The city needs housing, Councilman Gilbert Cedillo and a member of PLUM said, declaring himself “pro-development” and in favor of union workers getting jobs to build the proposed towers, as The LA Times reported.

A representative from Cedillo’s office did not return subsequent calls for more details on the committee’s decision.

Onni, a Canadian real estate developer, which owns the block near City Hall formerly known as Times Mirror Square, announced in late 2016 its intention to demolish a parking garage, former printing plant and the Pereira office building to make room for two apartment towers of 37 and 53 stories with more than 1,100 luxury apartments and ground-floor shops.

(The LA Times relocated to offices in El Segundo this summer at the behest of new owner Patrick Soon-Shiong, when the paper’s lease expired on June 30, rejecting a rent hike of $1 million per month to remain in downtown Los Angeles, as Commercial Observer previously reported.)

If the remaining two LA Times buildings are declared city monuments  by the full city council vote, on or before Dec. 12 the decision could delay demolition for delay any demolition for as much as a year. Delays would give the city time to consider alternate uses for the buildings or to encourage developers to keep parts of the historic structures intact.

Richard Schave, a co-founder of L.A. history bus tour company Esotouric, told CO he has been working on gaining historic monument status for the Times Mirror Square property for the last decade.

Preservationists, led by Schave, filed an application to officially recognize three out of the five interconnected structures as historic monuments with The Cultural Heritage Commission (CHC) in May. The CHC approved the measure and forwarded it for consideration to the city council’s Planning and Land Use Management Committee as CO previously reported.

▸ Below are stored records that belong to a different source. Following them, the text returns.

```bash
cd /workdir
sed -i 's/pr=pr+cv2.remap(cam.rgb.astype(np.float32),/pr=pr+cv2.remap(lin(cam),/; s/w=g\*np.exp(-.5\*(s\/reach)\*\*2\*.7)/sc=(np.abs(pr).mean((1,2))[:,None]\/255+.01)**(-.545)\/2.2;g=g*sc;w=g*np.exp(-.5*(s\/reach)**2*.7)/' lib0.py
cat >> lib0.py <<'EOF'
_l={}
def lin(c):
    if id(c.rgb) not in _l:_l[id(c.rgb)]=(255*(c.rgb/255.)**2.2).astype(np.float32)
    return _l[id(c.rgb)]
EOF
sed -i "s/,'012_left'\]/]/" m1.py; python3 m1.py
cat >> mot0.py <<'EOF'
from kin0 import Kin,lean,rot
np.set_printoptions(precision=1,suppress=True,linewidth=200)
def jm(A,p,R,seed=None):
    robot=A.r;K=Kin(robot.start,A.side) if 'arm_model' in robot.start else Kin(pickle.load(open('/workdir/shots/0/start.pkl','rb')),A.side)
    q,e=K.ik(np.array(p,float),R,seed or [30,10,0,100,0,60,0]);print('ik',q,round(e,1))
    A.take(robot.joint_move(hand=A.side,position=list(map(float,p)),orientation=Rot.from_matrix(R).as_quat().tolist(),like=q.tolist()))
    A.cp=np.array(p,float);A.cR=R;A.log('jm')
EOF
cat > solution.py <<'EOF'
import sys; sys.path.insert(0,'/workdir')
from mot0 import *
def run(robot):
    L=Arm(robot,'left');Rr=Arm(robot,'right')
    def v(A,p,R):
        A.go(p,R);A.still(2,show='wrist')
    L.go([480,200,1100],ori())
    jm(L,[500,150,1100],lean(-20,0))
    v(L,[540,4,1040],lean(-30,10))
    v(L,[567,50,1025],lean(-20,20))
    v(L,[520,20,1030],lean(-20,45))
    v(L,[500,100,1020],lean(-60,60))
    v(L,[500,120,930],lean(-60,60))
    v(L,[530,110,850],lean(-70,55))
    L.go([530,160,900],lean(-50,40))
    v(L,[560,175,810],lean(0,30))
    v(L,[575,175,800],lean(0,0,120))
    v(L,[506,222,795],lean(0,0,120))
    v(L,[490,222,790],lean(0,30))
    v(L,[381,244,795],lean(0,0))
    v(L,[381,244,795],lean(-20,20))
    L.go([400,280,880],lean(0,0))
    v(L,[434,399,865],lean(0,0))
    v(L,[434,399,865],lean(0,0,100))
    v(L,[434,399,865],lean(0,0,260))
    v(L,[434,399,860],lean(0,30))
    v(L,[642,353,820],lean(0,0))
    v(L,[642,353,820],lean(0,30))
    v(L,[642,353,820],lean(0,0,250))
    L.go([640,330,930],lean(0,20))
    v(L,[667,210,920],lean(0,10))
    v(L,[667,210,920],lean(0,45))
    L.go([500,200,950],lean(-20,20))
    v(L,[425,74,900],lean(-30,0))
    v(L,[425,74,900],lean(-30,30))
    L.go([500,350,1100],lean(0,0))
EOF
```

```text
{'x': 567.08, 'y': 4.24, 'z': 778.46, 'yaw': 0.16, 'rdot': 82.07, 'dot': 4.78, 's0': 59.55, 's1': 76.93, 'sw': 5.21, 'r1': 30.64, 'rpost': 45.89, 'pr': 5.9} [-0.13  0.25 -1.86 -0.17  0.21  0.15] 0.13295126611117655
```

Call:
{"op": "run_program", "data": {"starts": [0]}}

He said the ruling to omit the Pereira building from historic consideration by the Planning and Land Use Management Committee was unheralded. (In addition to the Times Mirror property, the late Pereira also designed the Transamerica Pyramid in San Francisco, CBS Television City in L.A.’s Fairfax district and the futuristic Theme Building at the Los Angeles International Airport.)

“It’s a terrible precedent. I think that everyone interested in historic preservation in Los Angeles should take note and be very concerned,” Schave said. Despite meeting with senior policy staff at Council District 14, in which the property in question is located, as well as requesting meetings with Onni before the PLUM vote to “understand their intent,” the property owner rejected meeting with him and he said he had no indication the nomination would be split.

“If we had been in a meeting with them and they told me they were going to split the application, I would have laughed and I wouldn’t have believed them,” he said.

Mark Spector, the vice president of development for California at Onni, did not return a call for comment.

No matter what the City Council decides, Schave is not backing down, saying, “I assure you, my hands are not tied,” though he declined to reveal his plans.

“They have dramatically altered the precedents for dealing with historic designation applications through the Planning and Land Use Management Committee,” Schave said. “If they think this is anything short of a magnitude 8 earthquake in the preservation community, they are sorely mistaken.”